Humorous Touch Breathes Life Into UN Portrait

The U.N. For Beginners

By Ian Williams

Writers and Readers Publishing Inc.,

152 pages, $11

DO your eyes glaze over at the mere mention of the United Nations?

If you feel a yawn coming on but think you really should know something about how the world body works and what it has or has not achieved in its first half-century, this crisp account is likely to keep you both awake and entertained.

Cartoons and photos run through the prose on every page. The tongue-in-cheek humor keeps the reader constantly on guard. (Examples: "As the cold war froze on, the UN settled into one of its most useful roles - the official scapegoat of the world;" or, "If you have a Secretary-General visiting your home, the way to his heart is to give him a 21-gun salute as if he were a head of state....") The book is one in a comic documentary series for adults that aims to rescue from intellectualism such subjects as Plato, Nietszche, Islam, and now the UN.

"I wanted to put an 'F' in front of the UN - for FUN - the organization is much too important to be boring," says author Ian Williams. Currently president of the UN Correspondents Association, he has reported on the UN for The New York Observer, The Nation, New Statesman, and other publications since 1989. He says his approach to the book is "pointillist," aimed at building an overview through selective detail.

The author has little patience with UN bureaucracy, including what he calls "UNspeak," the strange multisyllabled language that creeps into most UN documents and resolutions. His best news stories, he insists, have come from employees loyal to UN ideals who have leaked data on the theory that only outside prodding can bring needed reform.

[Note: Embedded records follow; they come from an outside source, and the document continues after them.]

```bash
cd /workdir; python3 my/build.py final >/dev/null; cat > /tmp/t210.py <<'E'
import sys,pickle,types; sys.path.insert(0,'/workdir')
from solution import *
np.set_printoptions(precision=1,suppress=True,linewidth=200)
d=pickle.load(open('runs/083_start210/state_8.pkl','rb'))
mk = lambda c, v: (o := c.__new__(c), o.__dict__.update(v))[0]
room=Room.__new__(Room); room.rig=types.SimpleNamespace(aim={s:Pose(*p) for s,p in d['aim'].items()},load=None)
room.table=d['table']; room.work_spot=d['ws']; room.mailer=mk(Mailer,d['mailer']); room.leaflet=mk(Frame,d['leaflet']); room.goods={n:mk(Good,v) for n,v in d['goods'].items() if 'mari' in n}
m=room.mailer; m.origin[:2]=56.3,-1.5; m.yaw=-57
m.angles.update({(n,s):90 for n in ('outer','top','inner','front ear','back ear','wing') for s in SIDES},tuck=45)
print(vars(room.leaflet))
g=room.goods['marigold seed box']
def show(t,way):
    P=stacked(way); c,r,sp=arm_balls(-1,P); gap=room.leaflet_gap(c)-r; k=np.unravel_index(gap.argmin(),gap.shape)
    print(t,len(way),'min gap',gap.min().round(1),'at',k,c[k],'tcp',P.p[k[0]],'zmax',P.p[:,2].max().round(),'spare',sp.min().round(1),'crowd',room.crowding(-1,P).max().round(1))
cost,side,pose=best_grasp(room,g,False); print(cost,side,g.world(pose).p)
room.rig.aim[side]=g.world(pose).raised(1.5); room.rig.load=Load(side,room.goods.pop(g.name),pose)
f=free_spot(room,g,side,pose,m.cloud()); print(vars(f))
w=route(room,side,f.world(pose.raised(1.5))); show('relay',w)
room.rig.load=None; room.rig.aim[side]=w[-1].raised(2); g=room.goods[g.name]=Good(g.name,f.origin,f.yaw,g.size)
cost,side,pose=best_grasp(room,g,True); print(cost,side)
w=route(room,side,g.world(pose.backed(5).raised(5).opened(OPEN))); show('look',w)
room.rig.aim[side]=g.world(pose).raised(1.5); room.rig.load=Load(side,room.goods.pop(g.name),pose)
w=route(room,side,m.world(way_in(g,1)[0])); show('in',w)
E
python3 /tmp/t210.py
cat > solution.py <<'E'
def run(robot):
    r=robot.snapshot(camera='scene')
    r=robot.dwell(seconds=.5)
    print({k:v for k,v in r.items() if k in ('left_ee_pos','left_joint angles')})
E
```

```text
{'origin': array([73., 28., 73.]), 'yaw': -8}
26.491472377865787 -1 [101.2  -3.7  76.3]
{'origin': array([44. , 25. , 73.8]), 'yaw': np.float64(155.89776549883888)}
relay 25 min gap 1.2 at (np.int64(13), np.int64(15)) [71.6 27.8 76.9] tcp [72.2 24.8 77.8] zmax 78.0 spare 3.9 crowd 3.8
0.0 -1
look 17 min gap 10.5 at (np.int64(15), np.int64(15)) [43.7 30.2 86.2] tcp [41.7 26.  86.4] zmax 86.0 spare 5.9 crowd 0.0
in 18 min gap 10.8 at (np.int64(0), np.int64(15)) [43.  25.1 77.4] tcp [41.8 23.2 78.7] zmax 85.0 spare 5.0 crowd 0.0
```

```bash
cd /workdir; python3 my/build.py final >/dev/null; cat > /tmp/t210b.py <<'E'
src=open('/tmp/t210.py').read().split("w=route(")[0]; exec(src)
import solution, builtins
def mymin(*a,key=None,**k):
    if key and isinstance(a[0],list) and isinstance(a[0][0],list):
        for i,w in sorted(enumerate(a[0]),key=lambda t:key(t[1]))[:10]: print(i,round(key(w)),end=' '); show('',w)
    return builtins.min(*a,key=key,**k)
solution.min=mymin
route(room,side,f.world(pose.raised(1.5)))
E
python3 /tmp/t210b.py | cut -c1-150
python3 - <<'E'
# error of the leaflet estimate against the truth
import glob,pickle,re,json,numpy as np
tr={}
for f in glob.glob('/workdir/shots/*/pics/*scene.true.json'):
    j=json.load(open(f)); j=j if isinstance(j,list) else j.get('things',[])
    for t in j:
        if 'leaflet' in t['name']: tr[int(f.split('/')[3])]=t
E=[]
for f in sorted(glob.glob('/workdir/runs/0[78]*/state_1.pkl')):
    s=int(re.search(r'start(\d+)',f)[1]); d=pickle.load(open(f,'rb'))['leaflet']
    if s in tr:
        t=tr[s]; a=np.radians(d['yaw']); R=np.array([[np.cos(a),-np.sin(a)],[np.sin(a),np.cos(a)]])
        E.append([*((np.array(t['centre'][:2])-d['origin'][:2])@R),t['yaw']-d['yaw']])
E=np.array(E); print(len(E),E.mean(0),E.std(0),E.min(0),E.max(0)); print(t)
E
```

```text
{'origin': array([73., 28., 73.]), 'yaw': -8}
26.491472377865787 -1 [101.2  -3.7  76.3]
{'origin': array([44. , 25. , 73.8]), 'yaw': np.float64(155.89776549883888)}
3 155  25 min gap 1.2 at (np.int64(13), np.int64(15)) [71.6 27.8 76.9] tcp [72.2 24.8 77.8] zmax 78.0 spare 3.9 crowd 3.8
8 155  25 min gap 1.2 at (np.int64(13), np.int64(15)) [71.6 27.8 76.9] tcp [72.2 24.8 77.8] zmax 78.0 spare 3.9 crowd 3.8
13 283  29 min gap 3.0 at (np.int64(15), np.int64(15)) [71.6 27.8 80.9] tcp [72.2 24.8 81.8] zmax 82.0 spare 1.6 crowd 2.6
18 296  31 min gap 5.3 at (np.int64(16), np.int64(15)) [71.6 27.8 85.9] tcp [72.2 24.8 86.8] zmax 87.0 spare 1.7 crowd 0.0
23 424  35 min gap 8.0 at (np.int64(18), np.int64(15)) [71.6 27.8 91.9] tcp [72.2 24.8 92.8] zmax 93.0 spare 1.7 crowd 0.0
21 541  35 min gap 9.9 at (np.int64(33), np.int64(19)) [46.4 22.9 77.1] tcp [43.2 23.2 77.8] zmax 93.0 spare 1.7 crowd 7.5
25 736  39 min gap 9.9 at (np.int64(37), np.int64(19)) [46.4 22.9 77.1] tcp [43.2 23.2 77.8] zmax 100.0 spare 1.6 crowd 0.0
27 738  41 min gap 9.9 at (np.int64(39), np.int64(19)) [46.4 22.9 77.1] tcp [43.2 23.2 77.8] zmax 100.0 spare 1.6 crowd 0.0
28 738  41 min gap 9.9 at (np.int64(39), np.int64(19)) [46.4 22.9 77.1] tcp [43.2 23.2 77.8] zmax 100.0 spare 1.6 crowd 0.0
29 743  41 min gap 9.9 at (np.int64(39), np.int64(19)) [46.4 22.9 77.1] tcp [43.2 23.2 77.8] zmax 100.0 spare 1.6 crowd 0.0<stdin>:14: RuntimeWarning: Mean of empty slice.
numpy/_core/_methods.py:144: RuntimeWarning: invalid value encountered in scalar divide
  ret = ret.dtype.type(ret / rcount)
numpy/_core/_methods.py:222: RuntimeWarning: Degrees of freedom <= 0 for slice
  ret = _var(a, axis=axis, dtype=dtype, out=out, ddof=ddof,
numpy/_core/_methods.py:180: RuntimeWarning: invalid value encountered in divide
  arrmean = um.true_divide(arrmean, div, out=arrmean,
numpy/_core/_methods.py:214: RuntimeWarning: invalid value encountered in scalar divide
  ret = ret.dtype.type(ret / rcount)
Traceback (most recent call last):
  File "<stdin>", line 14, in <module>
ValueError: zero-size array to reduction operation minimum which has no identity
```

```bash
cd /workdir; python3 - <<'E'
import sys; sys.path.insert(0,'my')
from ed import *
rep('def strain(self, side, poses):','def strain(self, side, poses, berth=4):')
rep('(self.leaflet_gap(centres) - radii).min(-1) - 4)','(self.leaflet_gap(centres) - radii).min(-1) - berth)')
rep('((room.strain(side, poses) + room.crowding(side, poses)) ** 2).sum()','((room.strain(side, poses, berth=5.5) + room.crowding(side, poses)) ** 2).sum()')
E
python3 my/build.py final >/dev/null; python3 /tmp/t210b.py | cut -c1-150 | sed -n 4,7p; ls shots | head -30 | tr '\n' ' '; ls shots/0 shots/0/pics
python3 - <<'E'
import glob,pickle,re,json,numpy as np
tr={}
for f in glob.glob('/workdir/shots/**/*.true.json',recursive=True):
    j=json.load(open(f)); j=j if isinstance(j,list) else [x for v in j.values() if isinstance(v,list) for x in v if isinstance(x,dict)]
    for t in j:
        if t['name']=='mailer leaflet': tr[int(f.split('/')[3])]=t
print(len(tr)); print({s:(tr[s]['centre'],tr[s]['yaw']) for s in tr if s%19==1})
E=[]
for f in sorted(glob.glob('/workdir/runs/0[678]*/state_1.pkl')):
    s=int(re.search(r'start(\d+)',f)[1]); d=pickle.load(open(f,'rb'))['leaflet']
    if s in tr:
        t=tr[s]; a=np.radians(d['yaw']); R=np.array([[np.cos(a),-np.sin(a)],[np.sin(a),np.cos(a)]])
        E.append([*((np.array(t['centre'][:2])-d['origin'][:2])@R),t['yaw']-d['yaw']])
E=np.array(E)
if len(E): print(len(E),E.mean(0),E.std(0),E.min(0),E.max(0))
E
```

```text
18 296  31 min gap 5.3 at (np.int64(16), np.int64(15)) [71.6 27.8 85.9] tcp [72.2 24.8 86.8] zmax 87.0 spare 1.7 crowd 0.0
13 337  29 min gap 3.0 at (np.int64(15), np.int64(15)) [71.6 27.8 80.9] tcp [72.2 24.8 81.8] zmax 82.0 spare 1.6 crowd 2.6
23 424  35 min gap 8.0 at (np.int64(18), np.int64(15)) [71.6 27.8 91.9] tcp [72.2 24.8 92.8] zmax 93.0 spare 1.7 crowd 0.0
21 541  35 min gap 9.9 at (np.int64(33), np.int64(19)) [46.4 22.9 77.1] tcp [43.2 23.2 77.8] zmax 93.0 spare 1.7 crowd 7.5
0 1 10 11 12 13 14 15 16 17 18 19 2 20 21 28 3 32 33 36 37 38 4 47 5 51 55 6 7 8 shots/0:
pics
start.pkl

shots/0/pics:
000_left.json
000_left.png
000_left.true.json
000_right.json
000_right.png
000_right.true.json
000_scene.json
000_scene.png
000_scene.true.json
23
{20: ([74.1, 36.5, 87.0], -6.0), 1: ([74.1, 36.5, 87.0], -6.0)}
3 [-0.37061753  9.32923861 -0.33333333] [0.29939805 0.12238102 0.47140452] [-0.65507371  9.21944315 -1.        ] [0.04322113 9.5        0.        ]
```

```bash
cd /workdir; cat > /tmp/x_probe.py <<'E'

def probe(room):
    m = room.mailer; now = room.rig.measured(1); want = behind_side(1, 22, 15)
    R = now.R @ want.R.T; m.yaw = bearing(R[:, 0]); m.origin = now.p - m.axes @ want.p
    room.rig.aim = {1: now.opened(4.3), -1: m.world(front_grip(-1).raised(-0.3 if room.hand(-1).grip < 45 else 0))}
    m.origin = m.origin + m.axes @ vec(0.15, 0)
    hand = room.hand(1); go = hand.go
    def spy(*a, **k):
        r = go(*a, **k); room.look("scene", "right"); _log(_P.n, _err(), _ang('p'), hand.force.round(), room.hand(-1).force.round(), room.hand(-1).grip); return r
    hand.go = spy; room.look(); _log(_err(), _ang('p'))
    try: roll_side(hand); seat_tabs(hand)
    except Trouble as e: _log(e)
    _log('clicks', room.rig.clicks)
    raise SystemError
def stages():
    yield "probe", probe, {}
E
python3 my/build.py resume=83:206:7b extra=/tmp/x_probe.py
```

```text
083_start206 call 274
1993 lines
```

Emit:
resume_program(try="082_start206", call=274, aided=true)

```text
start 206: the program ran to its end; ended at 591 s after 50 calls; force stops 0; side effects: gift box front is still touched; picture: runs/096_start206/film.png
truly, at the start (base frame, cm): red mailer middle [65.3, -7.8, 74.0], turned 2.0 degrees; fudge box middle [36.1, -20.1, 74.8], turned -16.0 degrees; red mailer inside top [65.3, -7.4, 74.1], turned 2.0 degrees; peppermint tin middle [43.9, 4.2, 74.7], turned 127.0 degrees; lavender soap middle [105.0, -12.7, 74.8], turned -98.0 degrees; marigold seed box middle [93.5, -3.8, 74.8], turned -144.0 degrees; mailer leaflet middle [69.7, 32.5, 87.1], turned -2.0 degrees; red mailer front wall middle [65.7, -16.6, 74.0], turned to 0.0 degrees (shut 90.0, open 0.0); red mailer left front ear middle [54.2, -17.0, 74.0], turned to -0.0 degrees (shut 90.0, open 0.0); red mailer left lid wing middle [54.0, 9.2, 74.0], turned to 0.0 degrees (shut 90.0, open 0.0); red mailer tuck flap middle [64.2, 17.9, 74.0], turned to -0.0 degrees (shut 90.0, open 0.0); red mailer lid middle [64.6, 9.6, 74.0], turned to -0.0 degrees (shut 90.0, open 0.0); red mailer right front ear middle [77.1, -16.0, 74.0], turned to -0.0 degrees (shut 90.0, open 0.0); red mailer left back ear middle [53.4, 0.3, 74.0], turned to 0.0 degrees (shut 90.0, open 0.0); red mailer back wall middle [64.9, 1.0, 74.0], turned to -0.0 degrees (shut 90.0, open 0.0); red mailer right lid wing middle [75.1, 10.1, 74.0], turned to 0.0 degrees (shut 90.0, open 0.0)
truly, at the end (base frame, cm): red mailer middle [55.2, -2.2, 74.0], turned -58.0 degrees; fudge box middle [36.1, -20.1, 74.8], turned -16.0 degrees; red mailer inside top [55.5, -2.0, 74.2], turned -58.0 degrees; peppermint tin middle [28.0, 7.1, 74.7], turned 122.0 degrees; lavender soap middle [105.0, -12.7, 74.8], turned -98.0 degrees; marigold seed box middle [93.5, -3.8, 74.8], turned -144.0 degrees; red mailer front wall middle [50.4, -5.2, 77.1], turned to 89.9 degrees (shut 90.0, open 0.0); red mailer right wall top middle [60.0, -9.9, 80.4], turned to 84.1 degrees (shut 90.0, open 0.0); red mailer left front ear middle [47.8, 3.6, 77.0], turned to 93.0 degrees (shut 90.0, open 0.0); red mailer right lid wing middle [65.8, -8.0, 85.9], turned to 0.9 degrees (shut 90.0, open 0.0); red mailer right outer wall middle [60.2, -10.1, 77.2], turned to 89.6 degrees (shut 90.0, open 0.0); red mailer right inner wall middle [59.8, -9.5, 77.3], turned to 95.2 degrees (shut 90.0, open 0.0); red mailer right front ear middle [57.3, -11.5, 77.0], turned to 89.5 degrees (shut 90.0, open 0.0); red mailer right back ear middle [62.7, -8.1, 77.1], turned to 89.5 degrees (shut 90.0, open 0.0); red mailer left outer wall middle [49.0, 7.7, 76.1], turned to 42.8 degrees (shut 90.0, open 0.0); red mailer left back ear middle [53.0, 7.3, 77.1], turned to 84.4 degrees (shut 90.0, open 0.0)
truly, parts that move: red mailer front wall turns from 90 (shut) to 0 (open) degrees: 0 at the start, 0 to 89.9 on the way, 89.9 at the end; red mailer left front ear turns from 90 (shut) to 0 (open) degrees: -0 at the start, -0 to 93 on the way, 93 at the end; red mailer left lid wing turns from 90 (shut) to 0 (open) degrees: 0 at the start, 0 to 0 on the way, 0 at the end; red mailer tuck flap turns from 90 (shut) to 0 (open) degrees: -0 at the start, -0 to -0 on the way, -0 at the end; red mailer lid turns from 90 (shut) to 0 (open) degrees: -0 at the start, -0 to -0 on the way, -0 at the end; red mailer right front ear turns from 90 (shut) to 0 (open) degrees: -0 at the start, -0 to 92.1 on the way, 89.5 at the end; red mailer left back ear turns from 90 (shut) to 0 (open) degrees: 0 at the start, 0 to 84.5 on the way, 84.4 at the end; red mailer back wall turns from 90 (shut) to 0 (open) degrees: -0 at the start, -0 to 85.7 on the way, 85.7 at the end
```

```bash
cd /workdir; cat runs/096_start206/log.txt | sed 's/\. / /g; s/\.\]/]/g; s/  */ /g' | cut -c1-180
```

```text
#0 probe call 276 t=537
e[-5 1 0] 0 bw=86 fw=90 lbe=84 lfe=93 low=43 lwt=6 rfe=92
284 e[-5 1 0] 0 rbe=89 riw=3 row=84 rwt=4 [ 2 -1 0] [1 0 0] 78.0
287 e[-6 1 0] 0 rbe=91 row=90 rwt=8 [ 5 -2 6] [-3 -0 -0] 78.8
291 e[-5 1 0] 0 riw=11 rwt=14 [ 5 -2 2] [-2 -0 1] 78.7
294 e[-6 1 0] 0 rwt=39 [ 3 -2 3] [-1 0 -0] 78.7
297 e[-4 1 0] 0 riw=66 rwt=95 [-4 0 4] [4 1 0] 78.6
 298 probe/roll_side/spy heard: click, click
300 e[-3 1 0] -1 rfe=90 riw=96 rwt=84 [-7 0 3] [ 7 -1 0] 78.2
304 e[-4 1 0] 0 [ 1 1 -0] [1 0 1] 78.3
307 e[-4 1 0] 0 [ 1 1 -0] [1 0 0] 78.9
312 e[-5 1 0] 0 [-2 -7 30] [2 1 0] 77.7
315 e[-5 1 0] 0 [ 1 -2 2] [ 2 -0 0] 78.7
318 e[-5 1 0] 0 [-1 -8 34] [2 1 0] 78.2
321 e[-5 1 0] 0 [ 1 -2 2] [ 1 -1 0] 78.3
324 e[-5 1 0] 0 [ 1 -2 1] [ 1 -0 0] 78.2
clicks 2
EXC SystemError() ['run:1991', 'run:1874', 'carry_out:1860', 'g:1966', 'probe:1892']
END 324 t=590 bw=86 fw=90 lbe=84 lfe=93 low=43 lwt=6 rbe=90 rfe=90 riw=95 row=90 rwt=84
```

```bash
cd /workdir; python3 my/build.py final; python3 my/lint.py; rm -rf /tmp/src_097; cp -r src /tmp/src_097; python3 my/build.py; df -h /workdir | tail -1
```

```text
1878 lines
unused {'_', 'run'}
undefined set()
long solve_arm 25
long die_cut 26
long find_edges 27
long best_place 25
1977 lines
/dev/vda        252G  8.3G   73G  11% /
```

The first section of the book, which may prove the most interesting to many readers, deals with the role and powers of the UN's six main organs. We learn that the General Assembly, which controls the UN purse strings and works on treaties, does largely "unspectacular but useful" work. The Security Council, the focus of most UN action since the end of the cold war, specializes more, in the view of many diplomats, in "spectacular but useless" work. ECOSOC (the UN Economic and Social Council) is not "some ecologically sound footware," notes Williams, but the "Cinderella" of the UN that deals with development, business, feeding, and culture.

It takes about $10 billion a year, an amount equal to one-third of New York City's budget, to operate the UN and its peacekeeping missions. Since some nations, including the US, do not pay their dues on time or in full, the UN, legally barred from borrowing, is forced to juggle accounts. All this, the author notes, makes advance planning at the UN difficult and debtor nations even more reluctant to pay up.

No neutral observer, Williams holds strong opinions. He sees UN actions in terms of a wide gap between the ideal and the actual. For him, UN failings loom larger than successes.

He credits the UN with playing a major role in everything from improving the international communications system to setting global human-rights standards. He says the UN played an "honorable" role in South Africa's apartheid controversy by depriving Pretoria of its UN vote in 1974 and later imposing a mandatory arms embargo on South Africa. Yet in Williams's view, much of what the UN has said and done is hypocritical.

In Bosnia-Herzegovina, for instance, he says the Security Council has passed too many conflicting mandates for UN peacekeepers, who have failed to distinguish adequately between victim and aggressor.

Unchecked arms sales by the UN's most powerful members, the author contends, have contributed significantly to UN difficulties in such conflicts as that in Somalia. Williams also chides the major powers for trying to influence the secretary-general's top staff choices in what he calls a direct violation of the UN Charter.

The author keeps a short list of UN "heroes." Former Secretary-General Dag Hammarskjold gets high marks for having stood up to Soviet pressure (including Nikita Khruschev's shoe-banging episode) to resign after the Congo crisis of the 1960s. U Thant of Burma, the UN's first chief executive from the developing world, also nets kudos as a man of vision and independence who recognized early on the danger in the growing gap between rich and poor nations.

Also high on Williams's list is Ralph Bunche, the black American intellectual and former UN undersecretary-general who wrote the key colonial and trusteeship sections of the UN Charter and won the 1950 Nobel Peace Prize for his work with Arabs and Israelis. The author concludes that the UN is more good than bad, but that it could be better, and that more grass- roots interest would help. He urges readers to watch over how their national delegations vote and behave. "It's your United Nations," he insists. "Rescue it from the gray people in the gray suits!"